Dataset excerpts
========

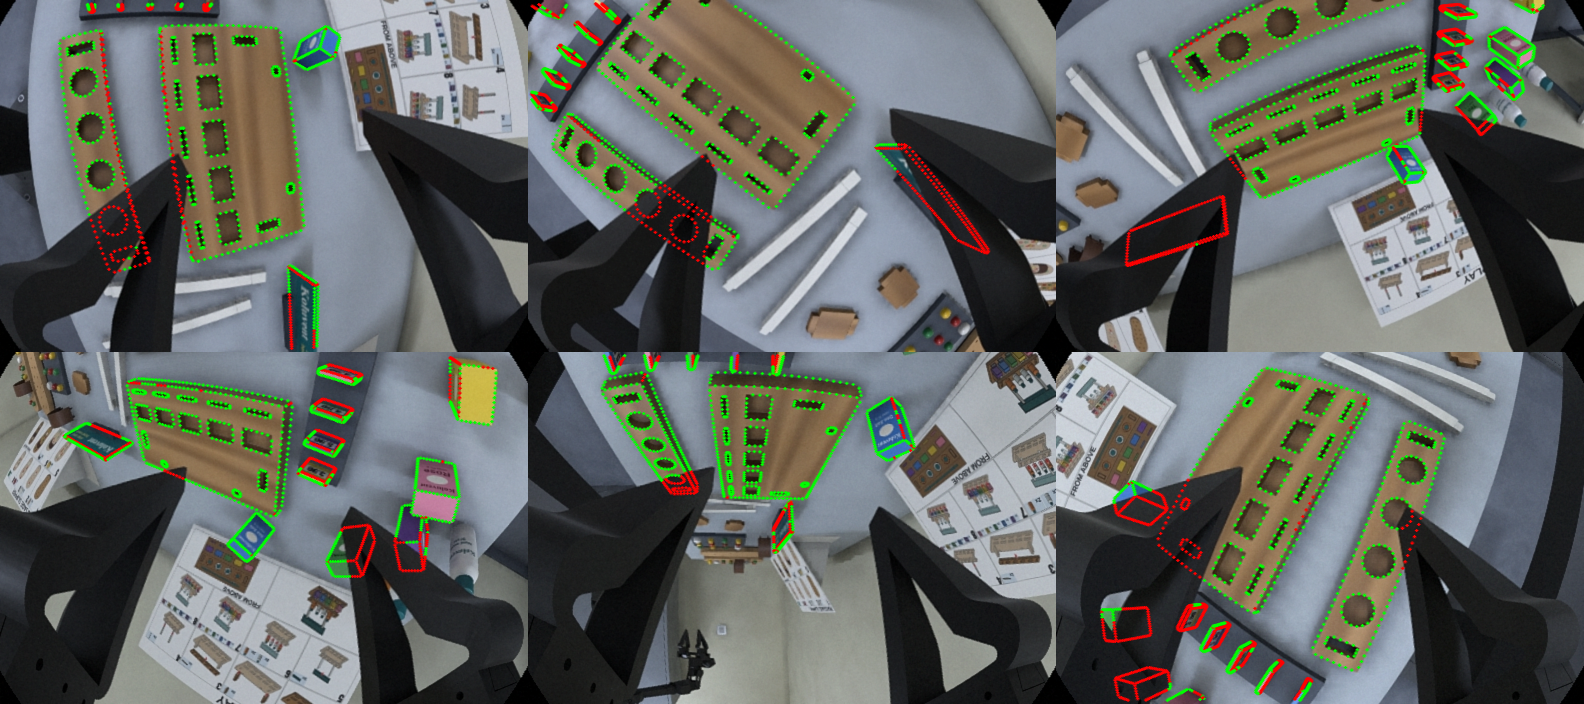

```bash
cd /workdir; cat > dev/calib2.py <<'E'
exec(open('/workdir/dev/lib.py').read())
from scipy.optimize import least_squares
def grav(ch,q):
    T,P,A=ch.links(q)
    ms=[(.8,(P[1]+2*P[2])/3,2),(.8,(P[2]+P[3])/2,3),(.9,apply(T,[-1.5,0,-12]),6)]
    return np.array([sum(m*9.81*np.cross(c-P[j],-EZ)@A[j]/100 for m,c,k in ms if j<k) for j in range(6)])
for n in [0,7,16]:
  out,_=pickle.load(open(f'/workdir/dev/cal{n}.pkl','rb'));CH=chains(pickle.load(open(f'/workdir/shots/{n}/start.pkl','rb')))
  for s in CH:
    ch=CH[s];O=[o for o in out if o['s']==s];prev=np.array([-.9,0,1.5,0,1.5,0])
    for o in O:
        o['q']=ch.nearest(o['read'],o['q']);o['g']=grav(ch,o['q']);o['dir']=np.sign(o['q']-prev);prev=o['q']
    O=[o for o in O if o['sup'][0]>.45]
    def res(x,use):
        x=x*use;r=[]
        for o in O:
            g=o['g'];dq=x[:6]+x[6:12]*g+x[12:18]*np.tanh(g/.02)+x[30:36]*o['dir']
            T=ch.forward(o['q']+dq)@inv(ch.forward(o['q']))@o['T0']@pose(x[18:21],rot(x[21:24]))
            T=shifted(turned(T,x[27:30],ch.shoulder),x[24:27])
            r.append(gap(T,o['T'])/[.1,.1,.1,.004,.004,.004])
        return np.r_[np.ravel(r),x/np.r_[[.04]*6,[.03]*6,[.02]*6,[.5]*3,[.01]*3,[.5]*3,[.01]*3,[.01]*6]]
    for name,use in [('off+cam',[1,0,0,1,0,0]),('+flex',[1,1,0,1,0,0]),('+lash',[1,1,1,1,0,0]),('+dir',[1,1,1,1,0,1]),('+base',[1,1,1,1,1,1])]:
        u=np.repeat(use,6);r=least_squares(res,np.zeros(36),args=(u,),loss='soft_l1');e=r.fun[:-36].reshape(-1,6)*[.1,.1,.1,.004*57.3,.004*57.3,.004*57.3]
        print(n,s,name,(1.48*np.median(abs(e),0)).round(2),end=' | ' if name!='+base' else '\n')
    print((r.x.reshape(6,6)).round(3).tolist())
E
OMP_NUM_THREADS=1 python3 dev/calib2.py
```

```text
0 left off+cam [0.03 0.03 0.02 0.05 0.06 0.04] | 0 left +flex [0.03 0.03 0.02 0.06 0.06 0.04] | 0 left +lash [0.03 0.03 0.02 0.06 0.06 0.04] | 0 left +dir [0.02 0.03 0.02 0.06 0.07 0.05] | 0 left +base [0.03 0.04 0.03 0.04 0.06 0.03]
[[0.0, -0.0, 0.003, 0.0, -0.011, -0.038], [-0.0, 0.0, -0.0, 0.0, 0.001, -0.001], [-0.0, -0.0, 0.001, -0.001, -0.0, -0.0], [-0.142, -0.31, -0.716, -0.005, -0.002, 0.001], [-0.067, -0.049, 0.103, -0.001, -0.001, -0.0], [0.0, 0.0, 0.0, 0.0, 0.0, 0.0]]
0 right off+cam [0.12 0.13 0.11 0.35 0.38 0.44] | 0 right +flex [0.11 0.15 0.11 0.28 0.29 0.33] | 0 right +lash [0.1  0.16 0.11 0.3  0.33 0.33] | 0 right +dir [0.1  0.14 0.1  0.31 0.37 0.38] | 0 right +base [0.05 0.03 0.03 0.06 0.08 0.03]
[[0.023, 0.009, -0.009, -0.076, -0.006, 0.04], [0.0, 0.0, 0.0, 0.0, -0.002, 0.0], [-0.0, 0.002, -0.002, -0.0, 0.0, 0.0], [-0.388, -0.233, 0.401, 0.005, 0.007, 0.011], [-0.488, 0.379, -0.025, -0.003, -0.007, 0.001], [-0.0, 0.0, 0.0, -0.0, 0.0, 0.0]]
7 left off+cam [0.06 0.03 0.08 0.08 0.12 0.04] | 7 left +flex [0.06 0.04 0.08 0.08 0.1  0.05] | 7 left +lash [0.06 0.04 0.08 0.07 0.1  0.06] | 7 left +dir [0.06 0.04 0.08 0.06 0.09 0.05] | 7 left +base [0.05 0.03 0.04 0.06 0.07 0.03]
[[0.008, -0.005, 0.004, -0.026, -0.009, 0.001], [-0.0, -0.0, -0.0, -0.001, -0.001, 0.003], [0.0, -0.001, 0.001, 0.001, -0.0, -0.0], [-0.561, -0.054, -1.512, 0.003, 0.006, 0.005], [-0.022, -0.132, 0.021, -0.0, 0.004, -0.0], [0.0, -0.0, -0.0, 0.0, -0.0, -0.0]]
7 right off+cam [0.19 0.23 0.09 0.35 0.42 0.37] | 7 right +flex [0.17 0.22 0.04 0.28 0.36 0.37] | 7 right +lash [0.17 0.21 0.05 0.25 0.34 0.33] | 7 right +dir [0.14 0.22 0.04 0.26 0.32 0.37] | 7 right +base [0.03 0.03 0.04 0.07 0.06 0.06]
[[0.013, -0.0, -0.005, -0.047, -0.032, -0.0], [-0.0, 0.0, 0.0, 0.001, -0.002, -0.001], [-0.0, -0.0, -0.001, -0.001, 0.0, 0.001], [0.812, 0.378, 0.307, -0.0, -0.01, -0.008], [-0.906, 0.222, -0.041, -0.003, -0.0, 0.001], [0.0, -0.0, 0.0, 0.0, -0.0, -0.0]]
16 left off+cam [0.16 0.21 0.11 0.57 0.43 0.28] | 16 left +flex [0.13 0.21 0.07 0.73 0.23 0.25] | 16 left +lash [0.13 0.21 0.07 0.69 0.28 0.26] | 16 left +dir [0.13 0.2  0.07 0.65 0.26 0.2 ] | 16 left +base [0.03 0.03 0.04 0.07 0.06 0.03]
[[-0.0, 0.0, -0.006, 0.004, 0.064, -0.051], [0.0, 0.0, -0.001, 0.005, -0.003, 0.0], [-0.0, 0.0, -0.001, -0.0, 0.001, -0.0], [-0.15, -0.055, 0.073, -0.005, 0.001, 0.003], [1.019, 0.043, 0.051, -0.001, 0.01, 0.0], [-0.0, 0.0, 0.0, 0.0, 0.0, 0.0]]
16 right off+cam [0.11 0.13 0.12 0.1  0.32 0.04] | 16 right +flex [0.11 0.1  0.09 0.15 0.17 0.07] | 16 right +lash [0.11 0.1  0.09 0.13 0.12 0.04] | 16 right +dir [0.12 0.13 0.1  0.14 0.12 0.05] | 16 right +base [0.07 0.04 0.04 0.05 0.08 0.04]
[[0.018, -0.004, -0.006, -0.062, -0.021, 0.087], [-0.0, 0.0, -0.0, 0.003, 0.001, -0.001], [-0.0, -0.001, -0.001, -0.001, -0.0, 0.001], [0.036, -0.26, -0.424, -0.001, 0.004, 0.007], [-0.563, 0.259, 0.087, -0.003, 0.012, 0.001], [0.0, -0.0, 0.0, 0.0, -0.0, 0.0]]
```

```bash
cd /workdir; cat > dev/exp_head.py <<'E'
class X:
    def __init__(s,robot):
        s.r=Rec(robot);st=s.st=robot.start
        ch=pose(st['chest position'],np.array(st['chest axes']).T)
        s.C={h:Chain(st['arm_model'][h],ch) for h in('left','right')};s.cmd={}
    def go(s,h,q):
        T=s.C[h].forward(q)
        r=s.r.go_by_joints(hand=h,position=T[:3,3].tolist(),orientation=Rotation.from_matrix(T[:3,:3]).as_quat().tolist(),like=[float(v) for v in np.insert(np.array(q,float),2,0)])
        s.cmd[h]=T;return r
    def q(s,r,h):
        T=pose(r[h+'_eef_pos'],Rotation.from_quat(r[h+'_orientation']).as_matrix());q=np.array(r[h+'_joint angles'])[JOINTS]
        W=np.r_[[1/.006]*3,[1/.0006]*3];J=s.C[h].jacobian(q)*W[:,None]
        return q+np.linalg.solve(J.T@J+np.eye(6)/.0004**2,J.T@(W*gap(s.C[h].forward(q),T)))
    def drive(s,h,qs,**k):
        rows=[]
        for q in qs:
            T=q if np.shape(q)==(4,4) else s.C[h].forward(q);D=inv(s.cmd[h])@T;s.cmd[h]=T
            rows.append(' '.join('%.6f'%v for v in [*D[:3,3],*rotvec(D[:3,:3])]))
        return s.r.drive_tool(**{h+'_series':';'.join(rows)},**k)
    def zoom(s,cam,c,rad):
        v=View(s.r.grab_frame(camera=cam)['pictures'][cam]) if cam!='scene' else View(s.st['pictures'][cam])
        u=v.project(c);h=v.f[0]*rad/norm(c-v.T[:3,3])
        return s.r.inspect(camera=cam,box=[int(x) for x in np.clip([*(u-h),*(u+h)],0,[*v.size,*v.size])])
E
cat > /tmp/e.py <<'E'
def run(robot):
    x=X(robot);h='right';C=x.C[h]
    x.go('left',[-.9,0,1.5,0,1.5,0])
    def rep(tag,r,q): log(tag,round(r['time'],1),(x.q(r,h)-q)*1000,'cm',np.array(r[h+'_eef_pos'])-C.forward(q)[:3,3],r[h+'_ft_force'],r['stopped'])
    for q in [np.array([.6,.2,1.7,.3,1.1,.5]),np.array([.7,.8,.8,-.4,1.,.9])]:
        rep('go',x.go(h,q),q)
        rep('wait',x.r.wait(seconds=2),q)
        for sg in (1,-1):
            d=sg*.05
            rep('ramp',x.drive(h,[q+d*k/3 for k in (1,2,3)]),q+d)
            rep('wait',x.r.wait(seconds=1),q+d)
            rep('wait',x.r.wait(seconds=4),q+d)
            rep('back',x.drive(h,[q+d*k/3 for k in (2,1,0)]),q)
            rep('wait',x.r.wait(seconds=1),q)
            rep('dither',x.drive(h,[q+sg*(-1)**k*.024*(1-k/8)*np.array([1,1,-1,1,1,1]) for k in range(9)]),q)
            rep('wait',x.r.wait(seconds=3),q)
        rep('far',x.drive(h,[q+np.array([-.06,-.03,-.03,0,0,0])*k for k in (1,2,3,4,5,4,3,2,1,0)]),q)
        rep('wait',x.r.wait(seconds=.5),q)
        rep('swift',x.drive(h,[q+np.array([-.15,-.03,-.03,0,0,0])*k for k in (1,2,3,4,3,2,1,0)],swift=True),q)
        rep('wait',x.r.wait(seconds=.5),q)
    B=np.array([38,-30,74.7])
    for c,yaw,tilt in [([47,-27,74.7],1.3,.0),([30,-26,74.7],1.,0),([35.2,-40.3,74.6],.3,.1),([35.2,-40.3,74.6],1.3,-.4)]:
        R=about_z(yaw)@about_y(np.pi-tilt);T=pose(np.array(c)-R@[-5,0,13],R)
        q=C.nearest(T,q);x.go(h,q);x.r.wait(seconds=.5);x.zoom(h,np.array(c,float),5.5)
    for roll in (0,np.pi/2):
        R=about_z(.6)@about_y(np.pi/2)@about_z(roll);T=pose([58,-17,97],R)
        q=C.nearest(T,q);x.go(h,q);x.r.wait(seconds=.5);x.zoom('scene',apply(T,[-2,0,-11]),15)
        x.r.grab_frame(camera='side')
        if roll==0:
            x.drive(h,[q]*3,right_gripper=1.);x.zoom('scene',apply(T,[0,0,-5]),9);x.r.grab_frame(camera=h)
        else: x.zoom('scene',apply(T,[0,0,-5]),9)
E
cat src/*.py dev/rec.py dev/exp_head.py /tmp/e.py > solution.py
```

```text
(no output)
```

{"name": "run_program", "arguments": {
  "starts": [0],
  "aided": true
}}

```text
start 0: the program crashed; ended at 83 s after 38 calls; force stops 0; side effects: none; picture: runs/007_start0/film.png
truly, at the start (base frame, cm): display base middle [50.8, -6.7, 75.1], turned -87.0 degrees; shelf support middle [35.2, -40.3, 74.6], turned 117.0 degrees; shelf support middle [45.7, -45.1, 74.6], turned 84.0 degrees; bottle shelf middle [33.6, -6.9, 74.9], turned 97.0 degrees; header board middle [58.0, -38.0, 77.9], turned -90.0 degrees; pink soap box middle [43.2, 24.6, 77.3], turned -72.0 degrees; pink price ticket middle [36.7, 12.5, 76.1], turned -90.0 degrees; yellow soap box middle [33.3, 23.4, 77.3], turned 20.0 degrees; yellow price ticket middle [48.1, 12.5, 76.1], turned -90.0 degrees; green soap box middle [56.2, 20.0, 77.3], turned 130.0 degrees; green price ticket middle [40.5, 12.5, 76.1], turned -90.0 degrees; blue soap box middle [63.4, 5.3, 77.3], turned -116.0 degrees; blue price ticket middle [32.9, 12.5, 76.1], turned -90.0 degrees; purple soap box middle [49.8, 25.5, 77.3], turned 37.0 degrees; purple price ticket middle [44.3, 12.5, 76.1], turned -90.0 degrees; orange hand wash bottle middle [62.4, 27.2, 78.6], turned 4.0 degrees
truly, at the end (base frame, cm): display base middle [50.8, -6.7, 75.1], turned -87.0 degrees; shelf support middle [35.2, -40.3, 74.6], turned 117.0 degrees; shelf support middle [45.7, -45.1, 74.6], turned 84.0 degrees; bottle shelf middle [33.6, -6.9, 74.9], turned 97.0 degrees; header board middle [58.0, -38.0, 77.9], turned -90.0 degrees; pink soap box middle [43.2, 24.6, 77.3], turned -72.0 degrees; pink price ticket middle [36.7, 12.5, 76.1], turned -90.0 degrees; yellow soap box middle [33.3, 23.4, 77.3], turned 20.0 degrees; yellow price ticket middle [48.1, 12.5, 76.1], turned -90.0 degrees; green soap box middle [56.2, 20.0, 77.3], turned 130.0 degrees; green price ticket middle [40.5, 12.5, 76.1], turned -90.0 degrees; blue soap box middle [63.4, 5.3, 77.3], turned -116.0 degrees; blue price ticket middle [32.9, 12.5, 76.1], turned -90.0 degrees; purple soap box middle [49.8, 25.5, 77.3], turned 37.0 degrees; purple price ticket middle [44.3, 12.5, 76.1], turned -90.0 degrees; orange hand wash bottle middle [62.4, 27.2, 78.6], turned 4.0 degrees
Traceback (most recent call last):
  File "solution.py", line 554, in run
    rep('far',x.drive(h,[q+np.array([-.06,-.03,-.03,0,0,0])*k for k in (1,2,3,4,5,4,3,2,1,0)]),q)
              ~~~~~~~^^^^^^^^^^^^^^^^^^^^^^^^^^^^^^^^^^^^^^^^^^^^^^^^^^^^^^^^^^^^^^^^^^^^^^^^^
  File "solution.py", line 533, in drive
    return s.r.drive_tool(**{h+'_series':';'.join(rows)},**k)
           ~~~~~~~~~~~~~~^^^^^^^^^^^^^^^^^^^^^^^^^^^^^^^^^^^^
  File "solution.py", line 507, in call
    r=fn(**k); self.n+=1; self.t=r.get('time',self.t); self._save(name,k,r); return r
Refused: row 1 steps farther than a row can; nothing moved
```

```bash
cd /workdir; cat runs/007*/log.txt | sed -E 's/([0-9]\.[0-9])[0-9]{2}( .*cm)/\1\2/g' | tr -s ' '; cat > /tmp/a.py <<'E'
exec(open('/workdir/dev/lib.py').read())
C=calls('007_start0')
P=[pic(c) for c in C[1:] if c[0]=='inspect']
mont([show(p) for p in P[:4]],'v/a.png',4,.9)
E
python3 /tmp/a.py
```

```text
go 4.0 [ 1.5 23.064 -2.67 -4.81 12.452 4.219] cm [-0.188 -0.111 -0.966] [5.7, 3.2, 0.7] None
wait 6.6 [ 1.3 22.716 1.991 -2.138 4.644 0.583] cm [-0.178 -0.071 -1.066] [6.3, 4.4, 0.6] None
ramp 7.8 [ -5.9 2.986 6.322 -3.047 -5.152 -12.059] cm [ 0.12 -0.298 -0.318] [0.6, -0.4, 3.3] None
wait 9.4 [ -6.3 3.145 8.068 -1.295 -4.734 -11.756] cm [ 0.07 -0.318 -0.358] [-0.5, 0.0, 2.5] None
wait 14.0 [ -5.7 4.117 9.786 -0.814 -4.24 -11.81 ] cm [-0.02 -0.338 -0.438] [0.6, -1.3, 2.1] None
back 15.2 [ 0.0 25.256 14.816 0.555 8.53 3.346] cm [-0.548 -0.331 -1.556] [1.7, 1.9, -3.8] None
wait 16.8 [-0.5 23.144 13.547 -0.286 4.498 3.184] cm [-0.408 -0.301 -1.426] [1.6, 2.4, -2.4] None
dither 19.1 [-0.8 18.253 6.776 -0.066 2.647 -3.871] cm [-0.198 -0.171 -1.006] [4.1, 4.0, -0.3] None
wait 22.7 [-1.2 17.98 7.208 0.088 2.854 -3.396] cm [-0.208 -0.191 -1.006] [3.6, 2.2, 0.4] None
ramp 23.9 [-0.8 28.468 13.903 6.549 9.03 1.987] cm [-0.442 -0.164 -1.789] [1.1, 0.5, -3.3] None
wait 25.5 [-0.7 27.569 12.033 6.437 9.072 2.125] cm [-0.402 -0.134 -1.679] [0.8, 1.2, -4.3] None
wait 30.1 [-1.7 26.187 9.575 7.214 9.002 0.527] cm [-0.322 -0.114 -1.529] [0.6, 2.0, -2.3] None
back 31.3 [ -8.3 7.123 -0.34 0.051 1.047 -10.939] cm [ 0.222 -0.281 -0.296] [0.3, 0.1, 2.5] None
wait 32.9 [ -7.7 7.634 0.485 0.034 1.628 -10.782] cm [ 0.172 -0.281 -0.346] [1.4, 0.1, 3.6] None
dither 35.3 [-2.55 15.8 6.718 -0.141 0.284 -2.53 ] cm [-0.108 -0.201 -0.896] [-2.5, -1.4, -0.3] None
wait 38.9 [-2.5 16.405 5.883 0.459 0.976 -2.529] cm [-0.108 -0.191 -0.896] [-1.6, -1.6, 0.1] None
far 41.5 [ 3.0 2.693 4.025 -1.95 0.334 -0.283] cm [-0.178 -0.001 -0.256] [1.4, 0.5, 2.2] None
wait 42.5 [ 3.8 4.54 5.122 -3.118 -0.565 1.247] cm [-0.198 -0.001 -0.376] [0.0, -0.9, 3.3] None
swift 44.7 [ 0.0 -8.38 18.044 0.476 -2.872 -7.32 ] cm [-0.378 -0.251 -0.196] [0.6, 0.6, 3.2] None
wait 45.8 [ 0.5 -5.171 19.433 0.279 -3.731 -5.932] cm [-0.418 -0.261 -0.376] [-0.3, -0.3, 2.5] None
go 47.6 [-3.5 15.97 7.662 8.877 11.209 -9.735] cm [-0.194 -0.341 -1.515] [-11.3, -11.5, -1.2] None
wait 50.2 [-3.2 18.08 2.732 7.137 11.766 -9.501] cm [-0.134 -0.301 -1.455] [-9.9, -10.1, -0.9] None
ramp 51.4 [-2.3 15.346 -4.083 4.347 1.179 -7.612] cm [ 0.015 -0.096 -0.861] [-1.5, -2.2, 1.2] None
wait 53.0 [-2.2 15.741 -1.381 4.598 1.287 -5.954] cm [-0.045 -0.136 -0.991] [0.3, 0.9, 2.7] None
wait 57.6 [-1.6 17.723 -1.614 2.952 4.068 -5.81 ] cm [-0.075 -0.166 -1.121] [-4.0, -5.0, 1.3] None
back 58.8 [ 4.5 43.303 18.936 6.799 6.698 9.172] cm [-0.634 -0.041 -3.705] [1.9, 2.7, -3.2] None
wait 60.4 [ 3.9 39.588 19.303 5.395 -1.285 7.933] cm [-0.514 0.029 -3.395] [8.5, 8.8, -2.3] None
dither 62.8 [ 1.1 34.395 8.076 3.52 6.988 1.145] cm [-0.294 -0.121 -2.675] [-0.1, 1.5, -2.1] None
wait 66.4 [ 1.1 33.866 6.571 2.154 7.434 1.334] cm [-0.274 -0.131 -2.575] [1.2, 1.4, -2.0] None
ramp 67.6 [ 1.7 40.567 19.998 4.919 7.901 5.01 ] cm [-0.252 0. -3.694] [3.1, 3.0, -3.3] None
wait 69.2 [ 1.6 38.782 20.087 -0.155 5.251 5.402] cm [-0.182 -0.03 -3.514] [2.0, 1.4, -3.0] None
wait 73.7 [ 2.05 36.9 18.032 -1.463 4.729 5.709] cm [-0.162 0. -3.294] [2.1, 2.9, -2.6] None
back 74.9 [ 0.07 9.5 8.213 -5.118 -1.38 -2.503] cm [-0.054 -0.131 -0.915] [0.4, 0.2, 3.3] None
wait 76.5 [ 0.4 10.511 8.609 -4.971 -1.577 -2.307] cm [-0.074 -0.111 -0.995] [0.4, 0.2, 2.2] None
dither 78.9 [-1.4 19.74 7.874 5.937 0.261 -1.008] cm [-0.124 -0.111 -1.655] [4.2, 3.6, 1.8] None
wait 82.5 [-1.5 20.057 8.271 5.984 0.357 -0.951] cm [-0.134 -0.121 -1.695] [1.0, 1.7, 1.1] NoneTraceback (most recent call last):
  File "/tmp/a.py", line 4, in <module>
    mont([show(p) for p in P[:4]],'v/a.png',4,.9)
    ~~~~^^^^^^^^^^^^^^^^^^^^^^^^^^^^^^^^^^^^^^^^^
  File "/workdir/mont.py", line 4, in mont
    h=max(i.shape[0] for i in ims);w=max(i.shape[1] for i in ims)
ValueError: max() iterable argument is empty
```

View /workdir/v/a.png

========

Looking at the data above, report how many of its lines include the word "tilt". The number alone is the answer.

2